Clinical trial design is discussed and the author explains the advantages and disadvantages of the standard: the randomized, controlled trial. The limited ability to generalize the results of such a trial is one of the main problems. The challenge is to choose the inclusion and exclusion criteria wisely so that the correct balance between a homogeneous group that can be well described, versus a broad representation of the target group, is found. This enables clinicians to apply the results to their patients. From an ethical perspective, patients may only be randomized between treatments that are truly equivalent; this can commonly lead to dilemmas for physicians due to experience and prejudices.

Senn draws on some of the classic examples from statistics and epidemiology, so some will be familiar to readers. A few well-known large studies are mentioned, such as the Physician's Health Study. The Cochrane Collaboration and the Evidence-Based Medicine group at McMaster University (Ontario, Canada) are discussed. Senn also describes silicone-gel breast implants and their possible role in the development of connective tissue disorders, and the controversy over the safety of the measles–mumps–rubella vaccination gets some attention.

The explanation of statistical concepts is interlaced with interesting titbits of history and philosophy of science. For example, I learned that Bernoulli was not one person but a whole family of Swiss mathematicians. I also learned that Sir Ronald Fisher never intended randomization to exclude other precautions as regards study design, such as adjusting for imbalance between the groups. And the distinction between William Cochran, a statistician, and Archie Cochrane, an epidemiologist, was clarified.

Many pre-eminent figures in the history and philosophy of medical statistics enter the discussion, including Fisher, Karl Pearson, Harold Jeffreys, Bruno de Finetti, David Hume, Karl Popper, Sir Richard Doll, Sir Austin Bradford Hill, Francis Galton, Sir David Cox, Siméon Denis Poisson, Sir Iain Chalmers and even David Sackett from the field of evidence-based medicine. Furthermore, the text is interspersed with excellent quotes relevant to statistics, such as: "It is not that figures lie, but that liars sometimes figure" (Sir Maurice Kendall). Senn's quotes, anecdotes, references to world literature and historical digressions indicate that he is an intellectual who has read extensively.

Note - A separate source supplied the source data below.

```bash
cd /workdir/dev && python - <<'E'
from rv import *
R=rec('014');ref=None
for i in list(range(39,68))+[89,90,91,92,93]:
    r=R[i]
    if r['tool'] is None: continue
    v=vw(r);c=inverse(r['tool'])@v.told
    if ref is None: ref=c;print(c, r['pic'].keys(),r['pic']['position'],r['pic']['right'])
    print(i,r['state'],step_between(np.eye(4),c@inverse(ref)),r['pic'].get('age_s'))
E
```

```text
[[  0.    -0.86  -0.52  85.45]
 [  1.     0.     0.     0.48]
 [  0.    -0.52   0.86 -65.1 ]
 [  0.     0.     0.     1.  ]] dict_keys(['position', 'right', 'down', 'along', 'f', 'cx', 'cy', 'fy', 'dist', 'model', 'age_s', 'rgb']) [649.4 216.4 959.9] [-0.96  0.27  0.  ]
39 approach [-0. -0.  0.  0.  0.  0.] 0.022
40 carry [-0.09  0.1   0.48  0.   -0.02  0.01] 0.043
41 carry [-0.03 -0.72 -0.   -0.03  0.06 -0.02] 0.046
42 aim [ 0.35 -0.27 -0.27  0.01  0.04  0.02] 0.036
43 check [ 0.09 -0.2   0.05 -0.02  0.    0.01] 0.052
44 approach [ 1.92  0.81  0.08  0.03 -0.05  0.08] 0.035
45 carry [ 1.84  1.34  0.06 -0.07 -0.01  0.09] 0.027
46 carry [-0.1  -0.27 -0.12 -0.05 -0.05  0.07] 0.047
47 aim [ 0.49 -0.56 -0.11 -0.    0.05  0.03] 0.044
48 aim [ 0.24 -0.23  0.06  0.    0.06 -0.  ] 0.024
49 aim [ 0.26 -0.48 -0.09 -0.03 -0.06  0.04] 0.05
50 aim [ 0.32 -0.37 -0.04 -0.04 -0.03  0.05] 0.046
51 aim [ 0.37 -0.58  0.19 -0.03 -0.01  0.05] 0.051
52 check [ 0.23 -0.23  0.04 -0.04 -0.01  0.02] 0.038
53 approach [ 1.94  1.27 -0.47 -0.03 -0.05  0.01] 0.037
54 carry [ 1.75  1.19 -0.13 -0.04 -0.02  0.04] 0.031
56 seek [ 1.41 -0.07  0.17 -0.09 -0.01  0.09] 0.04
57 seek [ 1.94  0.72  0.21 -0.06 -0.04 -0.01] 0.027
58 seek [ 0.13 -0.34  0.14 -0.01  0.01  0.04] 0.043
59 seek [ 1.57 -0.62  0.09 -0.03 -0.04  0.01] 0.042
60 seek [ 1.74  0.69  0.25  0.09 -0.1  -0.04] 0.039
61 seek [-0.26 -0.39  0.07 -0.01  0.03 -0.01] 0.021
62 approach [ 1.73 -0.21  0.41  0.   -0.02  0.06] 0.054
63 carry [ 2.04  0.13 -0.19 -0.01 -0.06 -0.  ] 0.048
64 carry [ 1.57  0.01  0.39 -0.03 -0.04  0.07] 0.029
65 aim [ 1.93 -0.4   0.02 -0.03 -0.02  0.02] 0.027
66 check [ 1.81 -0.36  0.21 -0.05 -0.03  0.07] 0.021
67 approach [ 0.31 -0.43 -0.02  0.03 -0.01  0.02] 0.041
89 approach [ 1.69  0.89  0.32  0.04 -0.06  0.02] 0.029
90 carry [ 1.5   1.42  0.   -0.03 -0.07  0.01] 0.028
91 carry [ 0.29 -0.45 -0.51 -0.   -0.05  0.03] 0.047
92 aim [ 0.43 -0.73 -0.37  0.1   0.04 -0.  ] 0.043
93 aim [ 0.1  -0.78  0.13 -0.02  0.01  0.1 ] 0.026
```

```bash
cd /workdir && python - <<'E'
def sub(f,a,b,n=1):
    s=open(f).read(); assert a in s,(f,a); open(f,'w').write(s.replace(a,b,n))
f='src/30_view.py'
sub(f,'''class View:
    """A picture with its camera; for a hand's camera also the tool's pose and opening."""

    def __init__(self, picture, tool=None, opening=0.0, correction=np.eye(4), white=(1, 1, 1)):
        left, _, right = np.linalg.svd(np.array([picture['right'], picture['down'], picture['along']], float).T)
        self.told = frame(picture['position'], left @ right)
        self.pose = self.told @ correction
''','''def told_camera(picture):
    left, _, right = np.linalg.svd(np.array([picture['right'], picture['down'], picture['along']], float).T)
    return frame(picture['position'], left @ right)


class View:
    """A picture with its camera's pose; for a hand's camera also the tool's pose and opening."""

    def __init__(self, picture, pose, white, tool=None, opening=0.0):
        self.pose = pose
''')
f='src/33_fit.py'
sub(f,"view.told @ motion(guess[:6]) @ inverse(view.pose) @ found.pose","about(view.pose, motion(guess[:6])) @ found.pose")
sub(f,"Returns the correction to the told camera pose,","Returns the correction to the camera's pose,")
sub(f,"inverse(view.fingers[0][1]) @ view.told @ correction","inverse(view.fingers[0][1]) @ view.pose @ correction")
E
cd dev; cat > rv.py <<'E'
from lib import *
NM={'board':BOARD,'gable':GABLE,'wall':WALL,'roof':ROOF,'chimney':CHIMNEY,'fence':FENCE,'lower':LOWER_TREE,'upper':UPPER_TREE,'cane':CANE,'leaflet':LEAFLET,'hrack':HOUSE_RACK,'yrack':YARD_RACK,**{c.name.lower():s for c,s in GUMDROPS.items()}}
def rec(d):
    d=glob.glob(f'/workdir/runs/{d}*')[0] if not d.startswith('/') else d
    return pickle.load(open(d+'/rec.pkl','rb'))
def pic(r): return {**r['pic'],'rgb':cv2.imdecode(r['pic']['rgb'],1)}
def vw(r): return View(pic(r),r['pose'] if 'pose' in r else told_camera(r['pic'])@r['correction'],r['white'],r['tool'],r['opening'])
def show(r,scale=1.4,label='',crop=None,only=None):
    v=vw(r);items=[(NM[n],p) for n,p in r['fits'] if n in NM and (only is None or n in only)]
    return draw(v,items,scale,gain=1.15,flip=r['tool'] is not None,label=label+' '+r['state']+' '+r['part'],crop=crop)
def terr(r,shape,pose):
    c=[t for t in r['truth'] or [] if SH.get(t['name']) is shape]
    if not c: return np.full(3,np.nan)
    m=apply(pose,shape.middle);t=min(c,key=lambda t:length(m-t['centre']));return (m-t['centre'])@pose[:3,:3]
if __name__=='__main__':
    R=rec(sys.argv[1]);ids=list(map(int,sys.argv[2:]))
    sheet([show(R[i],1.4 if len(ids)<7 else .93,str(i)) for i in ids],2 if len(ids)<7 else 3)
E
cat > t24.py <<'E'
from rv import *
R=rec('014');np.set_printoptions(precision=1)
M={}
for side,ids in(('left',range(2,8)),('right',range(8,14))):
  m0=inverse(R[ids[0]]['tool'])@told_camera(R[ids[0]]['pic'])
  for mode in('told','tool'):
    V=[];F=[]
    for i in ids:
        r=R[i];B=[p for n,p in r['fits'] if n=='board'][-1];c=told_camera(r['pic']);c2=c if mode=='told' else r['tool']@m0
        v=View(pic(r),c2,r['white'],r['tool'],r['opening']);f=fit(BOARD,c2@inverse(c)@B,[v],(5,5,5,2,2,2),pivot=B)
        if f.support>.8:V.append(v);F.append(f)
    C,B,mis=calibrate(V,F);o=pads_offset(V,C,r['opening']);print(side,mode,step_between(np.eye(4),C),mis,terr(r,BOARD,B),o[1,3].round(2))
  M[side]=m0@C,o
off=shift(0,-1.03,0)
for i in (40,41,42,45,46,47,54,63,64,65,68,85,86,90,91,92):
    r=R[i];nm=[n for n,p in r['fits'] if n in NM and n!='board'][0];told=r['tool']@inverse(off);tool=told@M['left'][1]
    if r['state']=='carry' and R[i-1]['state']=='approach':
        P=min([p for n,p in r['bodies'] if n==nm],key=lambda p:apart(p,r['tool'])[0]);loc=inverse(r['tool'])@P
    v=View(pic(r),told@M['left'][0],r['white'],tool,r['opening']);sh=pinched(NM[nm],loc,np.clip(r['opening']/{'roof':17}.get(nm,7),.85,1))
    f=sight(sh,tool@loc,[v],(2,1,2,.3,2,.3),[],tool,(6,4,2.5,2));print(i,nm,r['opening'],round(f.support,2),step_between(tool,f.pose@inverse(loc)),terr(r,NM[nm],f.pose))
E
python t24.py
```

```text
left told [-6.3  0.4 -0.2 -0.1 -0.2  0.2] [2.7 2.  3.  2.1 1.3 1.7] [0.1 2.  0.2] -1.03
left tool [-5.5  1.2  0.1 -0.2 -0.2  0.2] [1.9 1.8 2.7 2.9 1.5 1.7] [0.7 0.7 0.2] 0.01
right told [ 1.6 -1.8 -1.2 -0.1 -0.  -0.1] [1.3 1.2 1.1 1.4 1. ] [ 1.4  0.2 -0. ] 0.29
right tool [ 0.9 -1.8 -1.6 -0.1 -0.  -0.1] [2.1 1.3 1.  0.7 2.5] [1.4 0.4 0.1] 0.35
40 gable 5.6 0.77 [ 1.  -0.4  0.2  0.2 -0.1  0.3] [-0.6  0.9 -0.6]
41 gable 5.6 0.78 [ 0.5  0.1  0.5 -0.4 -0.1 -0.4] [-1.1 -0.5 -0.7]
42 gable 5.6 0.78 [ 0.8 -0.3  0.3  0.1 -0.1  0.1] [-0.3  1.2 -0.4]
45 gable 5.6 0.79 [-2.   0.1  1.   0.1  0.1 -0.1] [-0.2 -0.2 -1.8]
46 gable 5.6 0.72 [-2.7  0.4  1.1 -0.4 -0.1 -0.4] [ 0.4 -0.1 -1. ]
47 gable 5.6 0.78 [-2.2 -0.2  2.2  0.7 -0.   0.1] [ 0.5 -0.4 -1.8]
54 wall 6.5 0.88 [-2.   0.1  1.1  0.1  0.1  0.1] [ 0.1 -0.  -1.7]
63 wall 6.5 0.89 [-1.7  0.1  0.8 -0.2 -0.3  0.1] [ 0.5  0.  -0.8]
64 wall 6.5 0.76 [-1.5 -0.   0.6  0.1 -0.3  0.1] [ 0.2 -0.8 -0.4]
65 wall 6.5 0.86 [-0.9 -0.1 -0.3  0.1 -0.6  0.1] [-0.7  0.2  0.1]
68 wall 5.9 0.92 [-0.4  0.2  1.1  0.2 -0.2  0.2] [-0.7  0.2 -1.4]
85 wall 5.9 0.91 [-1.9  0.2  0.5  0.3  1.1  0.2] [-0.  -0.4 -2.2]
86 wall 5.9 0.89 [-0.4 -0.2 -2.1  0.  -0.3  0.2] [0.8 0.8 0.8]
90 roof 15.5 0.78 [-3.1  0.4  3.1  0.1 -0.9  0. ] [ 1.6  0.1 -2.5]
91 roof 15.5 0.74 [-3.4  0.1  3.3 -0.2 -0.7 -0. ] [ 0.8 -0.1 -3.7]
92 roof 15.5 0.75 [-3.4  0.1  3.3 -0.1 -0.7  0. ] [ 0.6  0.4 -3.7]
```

Although Senn has clearly done a good job in describing various concepts, I found that at times the explanations were superficial. The book is intended for the general public, but without some mathematical and medical background it would be a tough read. The steps of the explanations are sometimes too big, making it difficult to follow the line of reasoning. Occasionally, the author digresses too much, making it hard to focus on the main message. All in all, Dicing with Death is not an easy read; it requires effort, concentration and some background knowledge. I would not recommend it to my closest friends nor to my clinical colleagues. I would, however, recommend it to my methodologically oriented colleagues, and students in biostatistics, epidemiology, public health, technology assessment, medical decision making and medicine. This book would have made useful supplementary reading for my statistics class back in medical school. If you like an intellectual challenge and are interested in medical statistics, then this is a wonderful book for you.